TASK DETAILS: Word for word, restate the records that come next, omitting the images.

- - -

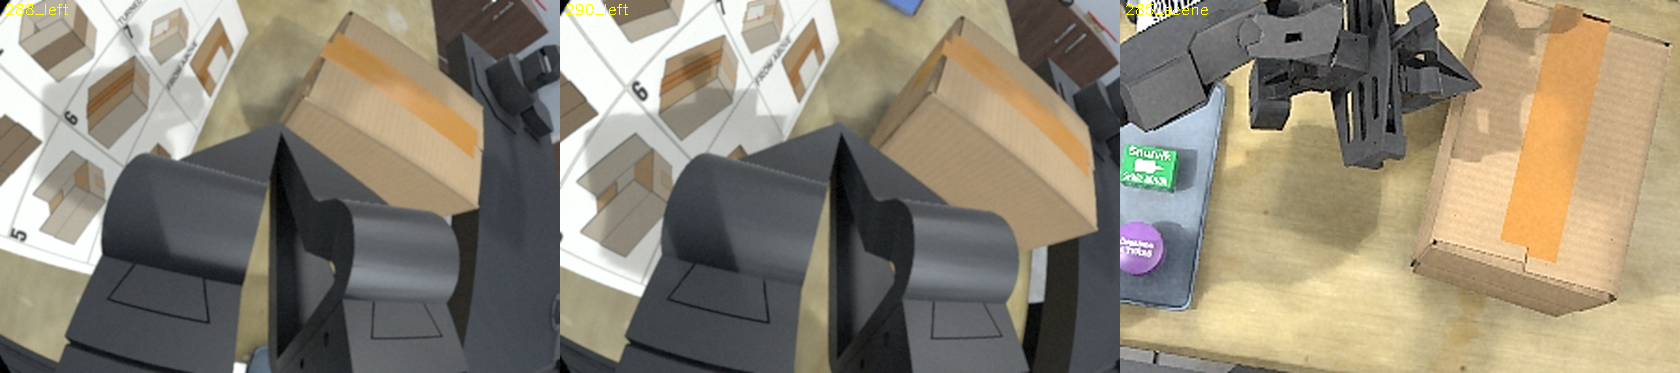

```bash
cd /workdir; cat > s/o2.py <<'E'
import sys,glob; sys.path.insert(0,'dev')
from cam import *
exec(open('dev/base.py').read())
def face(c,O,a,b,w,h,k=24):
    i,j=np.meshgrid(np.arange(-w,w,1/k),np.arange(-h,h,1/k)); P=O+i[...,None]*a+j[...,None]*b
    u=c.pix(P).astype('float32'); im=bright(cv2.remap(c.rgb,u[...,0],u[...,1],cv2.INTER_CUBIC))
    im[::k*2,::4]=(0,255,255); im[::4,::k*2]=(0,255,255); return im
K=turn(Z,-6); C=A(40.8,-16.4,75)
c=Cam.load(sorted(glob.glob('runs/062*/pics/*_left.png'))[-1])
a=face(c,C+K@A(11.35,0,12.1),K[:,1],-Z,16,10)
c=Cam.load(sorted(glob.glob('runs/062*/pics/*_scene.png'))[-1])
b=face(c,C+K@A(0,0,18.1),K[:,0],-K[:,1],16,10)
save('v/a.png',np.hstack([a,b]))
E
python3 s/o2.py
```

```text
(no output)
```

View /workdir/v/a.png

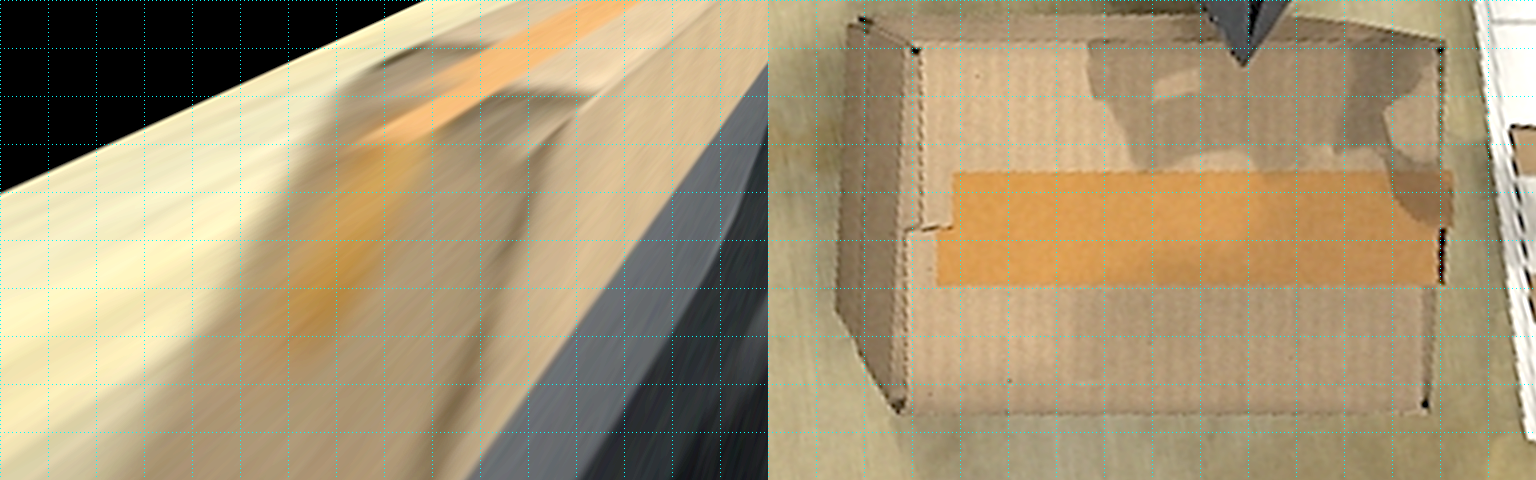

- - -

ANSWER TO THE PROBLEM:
```bash
cd /workdir; cat > s/o2.py <<'E'
import sys,glob; sys.path.insert(0,'dev')
from cam import *
exec(open('dev/base.py').read())
def face(c,O,a,b,w,h,k=24):
    i,j=np.meshgrid(np.arange(-w,w,1/k),np.arange(-h,h,1/k)); P=O+i[...,None]*a+j[...,None]*b
    u=c.pix(P).astype('float32'); im=bright(cv2.remap(c.rgb,u[...,0],u[...,1],cv2.INTER_CUBIC))
    im[::k*2,::4]=(0,255,255); im[::4,::k*2]=(0,255,255); return im
K=turn(Z,-6); C=A(40.8,-16.4,75)
c=Cam.load(sorted(glob.glob('runs/062*/pics/*_left.png'))[-1])
a=face(c,C+K@A(11.35,0,12.1),K[:,1],-Z,16,10)
c=Cam.load(sorted(glob.glob('runs/062*/pics/*_scene.png'))[-1])
b=face(c,C+K@A(0,0,18.1),K[:,0],-K[:,1],16,10)
save('v/a.png',np.hstack([a,b]))
E
python3 s/o2.py
```

```text
(no output)
```

View /workdir/v/a.png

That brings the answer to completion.